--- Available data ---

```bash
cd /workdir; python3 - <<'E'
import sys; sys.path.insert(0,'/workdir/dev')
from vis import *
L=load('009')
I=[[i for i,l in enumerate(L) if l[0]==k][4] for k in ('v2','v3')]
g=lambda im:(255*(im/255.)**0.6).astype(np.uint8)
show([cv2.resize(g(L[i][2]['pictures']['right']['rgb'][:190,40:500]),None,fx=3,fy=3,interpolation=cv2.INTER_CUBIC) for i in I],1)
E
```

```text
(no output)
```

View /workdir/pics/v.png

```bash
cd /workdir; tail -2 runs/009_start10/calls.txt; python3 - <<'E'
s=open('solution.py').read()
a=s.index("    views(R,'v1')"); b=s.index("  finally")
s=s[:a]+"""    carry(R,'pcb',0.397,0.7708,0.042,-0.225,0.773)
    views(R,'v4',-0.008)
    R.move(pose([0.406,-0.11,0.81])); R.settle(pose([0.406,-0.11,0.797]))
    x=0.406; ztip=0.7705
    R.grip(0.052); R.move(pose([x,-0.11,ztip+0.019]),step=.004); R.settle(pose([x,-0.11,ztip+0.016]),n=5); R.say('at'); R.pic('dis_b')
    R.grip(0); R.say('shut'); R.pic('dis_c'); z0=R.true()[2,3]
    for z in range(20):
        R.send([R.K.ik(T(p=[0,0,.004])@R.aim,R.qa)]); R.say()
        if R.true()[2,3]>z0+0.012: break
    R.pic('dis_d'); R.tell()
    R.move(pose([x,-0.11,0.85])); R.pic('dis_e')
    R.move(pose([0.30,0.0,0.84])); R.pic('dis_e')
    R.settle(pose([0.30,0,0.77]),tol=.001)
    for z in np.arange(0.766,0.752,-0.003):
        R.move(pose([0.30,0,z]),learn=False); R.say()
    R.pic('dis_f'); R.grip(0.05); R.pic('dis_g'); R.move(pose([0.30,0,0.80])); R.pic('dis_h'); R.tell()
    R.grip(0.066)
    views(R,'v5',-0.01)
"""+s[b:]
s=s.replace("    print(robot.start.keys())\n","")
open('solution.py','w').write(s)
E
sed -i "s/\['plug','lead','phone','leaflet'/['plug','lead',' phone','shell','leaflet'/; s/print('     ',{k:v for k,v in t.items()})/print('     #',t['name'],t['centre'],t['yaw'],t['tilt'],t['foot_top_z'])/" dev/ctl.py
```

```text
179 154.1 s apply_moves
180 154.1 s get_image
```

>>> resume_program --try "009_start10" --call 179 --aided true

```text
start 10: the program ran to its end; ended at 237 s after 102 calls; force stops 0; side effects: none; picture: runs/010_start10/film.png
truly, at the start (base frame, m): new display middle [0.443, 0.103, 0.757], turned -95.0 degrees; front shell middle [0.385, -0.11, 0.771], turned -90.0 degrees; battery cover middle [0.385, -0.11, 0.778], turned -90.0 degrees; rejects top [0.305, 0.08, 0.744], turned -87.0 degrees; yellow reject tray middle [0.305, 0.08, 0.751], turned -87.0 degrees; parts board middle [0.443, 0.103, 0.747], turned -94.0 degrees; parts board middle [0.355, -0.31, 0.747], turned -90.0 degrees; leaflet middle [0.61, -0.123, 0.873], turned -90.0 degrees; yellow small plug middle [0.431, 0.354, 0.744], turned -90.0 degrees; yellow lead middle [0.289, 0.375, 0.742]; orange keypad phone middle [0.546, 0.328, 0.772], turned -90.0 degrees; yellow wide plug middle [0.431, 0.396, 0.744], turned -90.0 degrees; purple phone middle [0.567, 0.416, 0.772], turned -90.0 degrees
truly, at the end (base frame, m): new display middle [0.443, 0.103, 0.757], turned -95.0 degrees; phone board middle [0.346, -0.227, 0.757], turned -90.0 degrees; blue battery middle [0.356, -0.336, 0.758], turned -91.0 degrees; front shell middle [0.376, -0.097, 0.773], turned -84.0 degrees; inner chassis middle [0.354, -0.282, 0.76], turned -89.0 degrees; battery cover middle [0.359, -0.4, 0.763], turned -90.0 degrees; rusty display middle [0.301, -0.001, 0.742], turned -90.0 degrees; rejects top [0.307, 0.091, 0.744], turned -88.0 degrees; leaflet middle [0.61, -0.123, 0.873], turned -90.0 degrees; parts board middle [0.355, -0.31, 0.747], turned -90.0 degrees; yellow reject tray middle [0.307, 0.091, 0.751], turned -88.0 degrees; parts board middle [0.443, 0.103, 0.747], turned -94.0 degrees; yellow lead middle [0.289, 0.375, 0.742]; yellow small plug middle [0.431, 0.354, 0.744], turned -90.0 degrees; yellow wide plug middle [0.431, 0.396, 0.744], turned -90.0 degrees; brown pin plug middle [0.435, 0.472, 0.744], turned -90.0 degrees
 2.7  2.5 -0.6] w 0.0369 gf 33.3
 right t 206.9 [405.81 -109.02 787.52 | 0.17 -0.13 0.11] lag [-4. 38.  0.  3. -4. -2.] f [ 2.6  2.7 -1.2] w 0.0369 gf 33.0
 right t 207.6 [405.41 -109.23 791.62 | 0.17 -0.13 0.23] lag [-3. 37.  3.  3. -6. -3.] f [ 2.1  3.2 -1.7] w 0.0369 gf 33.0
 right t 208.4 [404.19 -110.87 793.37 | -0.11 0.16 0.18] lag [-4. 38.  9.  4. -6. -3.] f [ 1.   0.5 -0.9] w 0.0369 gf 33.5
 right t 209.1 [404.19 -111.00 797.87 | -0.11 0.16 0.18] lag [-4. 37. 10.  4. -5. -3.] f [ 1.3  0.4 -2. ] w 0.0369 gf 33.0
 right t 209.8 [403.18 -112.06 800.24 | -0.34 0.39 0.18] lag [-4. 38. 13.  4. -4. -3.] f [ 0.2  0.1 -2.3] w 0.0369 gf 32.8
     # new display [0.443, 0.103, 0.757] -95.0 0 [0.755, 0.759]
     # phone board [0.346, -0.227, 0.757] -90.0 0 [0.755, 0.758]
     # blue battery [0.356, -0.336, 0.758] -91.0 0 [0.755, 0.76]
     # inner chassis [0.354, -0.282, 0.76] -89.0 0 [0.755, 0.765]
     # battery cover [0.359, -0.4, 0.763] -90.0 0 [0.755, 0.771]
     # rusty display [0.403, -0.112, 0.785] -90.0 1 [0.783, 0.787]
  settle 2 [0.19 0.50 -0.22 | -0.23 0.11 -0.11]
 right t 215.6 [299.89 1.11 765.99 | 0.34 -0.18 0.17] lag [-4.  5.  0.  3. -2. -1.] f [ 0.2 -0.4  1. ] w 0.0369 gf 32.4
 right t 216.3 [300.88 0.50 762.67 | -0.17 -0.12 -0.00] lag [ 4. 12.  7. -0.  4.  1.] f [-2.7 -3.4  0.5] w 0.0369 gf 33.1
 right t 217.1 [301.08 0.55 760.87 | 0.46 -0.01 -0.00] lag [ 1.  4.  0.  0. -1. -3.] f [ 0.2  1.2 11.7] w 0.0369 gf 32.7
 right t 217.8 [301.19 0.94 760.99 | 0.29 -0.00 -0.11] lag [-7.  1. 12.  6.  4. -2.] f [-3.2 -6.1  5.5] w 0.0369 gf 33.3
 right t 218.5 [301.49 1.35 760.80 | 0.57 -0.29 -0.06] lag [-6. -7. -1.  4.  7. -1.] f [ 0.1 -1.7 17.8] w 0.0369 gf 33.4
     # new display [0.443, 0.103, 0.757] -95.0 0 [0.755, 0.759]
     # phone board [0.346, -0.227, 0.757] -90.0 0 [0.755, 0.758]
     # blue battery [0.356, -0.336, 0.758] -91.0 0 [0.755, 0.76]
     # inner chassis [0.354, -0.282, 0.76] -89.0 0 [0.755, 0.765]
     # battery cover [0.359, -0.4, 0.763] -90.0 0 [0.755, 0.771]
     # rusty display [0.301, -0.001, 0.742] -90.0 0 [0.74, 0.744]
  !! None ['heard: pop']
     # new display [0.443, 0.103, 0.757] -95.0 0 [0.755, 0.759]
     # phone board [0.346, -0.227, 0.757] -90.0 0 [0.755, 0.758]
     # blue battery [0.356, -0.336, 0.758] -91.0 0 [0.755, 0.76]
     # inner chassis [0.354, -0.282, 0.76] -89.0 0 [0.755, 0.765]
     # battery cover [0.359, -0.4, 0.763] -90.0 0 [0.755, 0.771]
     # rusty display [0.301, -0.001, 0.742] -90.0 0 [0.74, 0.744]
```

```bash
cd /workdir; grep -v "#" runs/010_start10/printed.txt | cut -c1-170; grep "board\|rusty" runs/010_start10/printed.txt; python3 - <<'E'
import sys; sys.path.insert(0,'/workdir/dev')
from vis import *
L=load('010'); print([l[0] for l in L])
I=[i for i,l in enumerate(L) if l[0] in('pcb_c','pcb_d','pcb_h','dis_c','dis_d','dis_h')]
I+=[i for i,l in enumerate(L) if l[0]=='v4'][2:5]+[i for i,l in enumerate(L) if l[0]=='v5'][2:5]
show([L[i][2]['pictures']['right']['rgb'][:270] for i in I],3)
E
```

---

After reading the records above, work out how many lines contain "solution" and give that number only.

2